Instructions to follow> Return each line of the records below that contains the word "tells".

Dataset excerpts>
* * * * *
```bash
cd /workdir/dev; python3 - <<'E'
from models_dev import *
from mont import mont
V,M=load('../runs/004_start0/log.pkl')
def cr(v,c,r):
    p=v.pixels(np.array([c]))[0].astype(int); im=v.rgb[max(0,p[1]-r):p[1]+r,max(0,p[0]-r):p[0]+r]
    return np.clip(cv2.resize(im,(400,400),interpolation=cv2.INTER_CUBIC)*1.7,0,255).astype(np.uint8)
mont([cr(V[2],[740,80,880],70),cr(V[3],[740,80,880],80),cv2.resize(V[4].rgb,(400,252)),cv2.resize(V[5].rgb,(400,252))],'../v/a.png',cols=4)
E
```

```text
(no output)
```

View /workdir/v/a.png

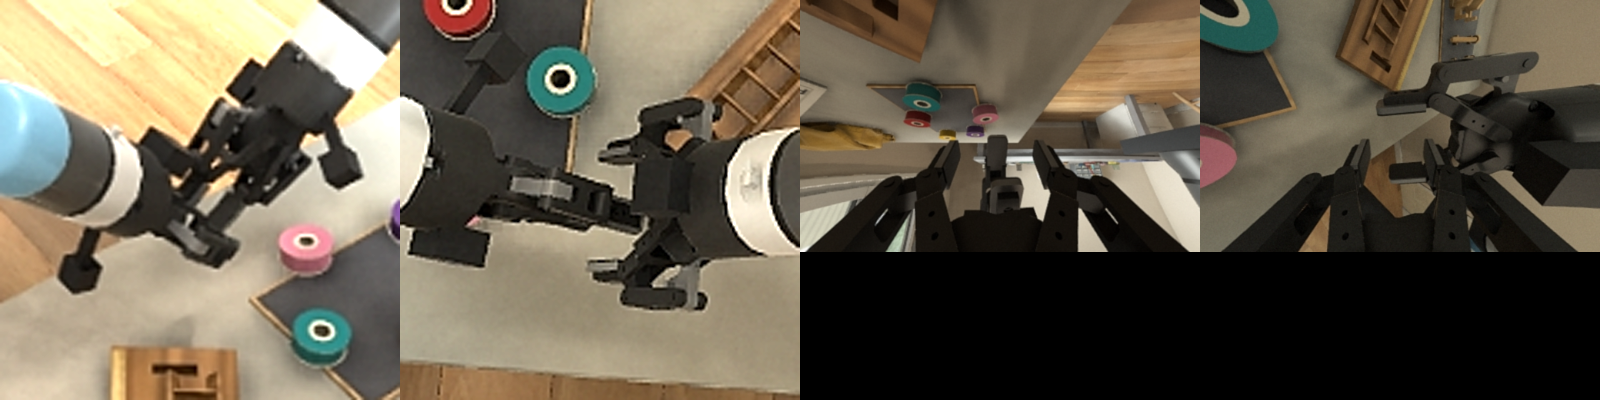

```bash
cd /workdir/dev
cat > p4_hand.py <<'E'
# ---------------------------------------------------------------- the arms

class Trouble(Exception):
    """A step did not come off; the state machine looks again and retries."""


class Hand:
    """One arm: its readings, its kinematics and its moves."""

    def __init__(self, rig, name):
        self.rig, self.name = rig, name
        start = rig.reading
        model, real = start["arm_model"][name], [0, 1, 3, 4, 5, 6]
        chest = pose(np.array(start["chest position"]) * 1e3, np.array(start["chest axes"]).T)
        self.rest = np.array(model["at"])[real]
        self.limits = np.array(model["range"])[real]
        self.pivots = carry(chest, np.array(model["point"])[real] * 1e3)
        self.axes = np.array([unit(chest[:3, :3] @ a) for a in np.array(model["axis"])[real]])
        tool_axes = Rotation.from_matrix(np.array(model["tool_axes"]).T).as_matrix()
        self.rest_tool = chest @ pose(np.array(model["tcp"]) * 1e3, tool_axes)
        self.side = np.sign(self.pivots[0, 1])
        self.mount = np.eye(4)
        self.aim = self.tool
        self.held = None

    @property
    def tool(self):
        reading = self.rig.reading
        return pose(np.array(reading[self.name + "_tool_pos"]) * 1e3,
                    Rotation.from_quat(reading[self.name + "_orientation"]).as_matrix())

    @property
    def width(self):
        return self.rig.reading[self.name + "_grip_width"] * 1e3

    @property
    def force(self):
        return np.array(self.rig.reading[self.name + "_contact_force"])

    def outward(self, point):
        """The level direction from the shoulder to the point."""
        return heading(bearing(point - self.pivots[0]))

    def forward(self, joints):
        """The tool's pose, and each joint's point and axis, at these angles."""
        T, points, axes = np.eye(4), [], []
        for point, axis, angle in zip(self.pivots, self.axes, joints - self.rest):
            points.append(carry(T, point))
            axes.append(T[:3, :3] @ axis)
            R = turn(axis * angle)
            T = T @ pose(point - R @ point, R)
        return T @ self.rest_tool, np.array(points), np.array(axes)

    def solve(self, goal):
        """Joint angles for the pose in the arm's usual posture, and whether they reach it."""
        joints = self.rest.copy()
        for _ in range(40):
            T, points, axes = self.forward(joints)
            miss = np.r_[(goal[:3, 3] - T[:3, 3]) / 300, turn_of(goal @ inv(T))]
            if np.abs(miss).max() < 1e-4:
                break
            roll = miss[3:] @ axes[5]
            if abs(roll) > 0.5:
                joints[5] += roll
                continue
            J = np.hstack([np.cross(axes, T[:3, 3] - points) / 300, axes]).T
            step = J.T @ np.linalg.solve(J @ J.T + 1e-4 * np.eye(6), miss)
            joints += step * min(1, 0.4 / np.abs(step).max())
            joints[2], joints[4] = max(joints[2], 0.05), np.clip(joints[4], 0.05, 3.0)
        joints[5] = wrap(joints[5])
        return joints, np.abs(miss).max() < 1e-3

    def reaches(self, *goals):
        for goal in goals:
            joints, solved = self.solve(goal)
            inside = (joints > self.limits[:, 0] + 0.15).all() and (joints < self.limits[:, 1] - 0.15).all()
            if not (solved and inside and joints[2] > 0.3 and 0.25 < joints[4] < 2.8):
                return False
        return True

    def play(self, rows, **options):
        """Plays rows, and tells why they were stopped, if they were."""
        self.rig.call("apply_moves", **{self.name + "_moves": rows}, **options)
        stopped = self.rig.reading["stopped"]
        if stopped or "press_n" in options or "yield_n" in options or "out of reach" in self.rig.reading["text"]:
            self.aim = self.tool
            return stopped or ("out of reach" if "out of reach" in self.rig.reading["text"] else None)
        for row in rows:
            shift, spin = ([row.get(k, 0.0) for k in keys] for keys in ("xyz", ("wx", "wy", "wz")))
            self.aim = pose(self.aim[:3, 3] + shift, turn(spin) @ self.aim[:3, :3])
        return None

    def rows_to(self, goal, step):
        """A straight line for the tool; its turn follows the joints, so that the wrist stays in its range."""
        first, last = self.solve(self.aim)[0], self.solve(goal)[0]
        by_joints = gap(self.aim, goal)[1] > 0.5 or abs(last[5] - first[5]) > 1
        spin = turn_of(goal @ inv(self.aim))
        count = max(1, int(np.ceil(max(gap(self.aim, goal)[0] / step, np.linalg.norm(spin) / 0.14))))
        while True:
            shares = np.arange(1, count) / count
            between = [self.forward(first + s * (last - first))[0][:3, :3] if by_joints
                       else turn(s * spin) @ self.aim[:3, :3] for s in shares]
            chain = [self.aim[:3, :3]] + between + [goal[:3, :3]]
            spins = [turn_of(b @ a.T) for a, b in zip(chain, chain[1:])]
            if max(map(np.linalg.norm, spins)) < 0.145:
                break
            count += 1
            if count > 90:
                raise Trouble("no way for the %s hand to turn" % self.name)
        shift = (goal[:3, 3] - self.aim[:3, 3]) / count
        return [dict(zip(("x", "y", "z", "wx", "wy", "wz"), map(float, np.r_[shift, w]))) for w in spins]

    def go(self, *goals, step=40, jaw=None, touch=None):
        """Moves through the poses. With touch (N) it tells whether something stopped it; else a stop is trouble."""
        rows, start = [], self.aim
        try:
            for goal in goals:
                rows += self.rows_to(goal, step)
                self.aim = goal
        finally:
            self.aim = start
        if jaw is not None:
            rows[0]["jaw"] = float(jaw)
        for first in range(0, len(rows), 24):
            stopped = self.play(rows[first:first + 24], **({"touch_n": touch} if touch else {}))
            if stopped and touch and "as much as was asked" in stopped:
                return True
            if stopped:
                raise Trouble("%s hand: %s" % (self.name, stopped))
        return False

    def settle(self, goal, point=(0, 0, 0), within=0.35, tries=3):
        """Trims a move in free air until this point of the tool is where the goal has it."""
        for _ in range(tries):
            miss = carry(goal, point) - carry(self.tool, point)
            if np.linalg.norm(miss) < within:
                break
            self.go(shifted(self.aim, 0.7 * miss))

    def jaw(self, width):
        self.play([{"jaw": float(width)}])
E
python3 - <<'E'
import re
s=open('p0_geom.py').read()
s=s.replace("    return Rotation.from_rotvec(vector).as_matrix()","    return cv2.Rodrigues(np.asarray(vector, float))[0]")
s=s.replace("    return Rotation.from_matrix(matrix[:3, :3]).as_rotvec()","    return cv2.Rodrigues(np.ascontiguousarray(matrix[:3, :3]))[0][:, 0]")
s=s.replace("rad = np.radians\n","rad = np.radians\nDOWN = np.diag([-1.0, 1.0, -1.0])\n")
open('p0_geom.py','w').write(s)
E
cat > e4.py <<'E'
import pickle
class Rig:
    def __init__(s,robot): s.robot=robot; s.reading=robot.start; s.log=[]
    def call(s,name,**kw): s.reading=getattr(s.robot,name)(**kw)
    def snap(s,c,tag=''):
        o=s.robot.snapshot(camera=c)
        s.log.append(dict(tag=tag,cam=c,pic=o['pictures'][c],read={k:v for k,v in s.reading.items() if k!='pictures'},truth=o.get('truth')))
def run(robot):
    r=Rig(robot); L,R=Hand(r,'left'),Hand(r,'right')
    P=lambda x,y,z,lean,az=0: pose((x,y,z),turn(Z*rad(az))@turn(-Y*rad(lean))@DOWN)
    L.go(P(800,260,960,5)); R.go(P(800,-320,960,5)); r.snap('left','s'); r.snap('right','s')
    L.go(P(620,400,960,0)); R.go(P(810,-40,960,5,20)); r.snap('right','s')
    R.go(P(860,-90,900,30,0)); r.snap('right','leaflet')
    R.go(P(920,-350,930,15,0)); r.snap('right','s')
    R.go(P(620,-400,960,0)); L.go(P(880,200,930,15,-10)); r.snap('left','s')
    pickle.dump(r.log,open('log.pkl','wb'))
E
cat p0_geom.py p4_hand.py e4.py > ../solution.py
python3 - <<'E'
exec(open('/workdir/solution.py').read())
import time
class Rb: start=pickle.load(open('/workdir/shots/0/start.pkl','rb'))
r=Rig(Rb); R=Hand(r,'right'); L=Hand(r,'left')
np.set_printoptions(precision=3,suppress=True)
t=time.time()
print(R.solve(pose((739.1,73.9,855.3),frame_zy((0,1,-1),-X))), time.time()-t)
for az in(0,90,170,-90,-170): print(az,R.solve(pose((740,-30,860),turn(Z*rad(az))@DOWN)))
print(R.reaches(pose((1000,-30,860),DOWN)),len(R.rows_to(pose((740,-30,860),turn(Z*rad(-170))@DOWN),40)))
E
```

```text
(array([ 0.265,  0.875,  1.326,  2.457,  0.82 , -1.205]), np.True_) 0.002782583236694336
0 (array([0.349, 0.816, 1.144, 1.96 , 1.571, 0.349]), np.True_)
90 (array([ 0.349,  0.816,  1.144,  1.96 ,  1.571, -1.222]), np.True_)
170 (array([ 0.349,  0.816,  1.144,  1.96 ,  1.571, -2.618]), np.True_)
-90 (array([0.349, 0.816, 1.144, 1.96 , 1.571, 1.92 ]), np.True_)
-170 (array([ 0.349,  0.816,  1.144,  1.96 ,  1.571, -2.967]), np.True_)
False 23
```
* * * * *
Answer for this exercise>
        """Plays rows, and tells why they were stopped, if they were."""
        """Moves through the poses. With touch (N) it tells whether something stopped it; else a stop is trouble."""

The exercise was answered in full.